Maurice Louca, l'explorateur des sonorités orientales et occidentales. © PHILIPPE CORNET
Philippe Cornet
Philippe Cornet Journaliste musique

Récent invité des Feeërieën de l’AB, l’Égyptien Maurice Louca fond l’Orient dans l’Occident. Entre jazz, post-rock, somptuosités orchestrales, la révolution arabe est bien passée par là.

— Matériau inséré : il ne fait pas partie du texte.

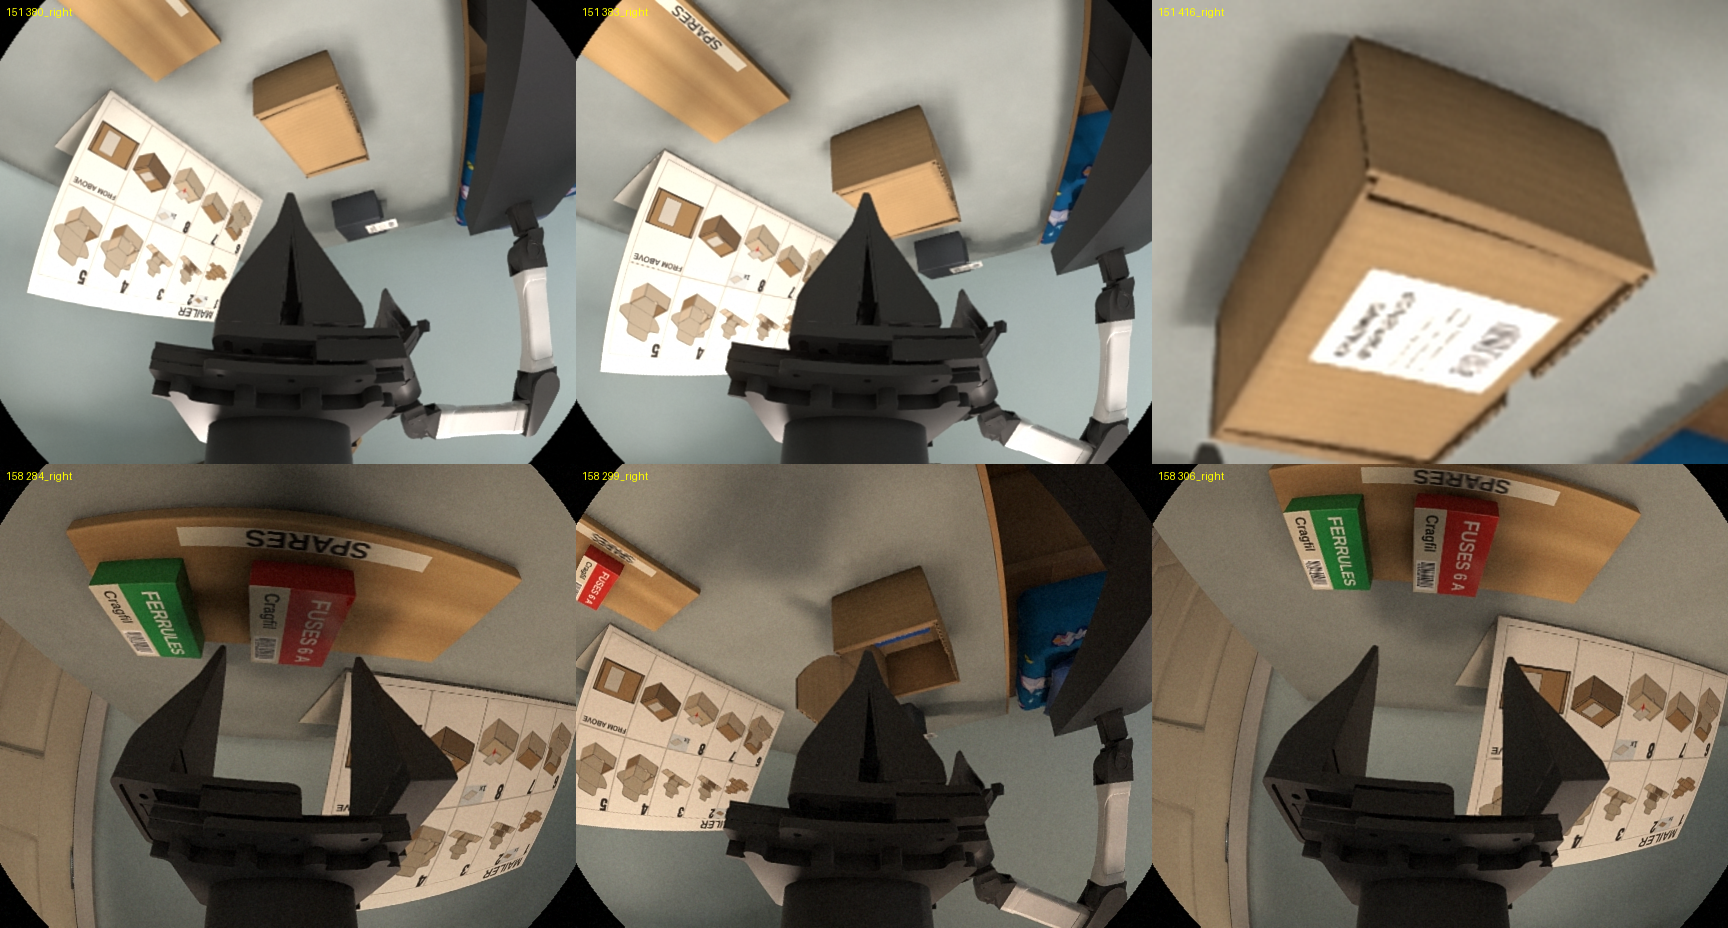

Une belle soirée bruxelloise de fin août, Maurice Louca trône au centre du kiosque du parc Royal, entouré d’une demi-douzaine de musiciens. L’intro du concert est « oumkalthoumesque », prenant des langueurs orientales, des ondulations qui ne regardent pas la montre. À la guitare acoustique, Louca semble absorbé dans un Nil imaginaire où il serait question de violoncelle, de harpe, de claviers électroniques et de percussions. On est à la fois lové au coeur d’un Proche-Orient fantasmé et dans une BO de film mondialiste. La connexion entre Maurice Louca -né au Caire en 1982- et Bruxelles n’est pas tout à fait nouvelle. Début 2019, le label schaerbeekois Sub Rosa, inlassable chercheur de sonorités transversales, a publié l’album Elephantine. Une affaire pas loin d’être somptueuse exprimant des connivences avec l’Occident mais n’hésitant jamais à s’en éloigner: la musique de Louca est d’abord celle d’un explorateur, qui a grandi dans le multiculturalisme du Caire, mégalopole compressée de plus de 20 millions d’habitants.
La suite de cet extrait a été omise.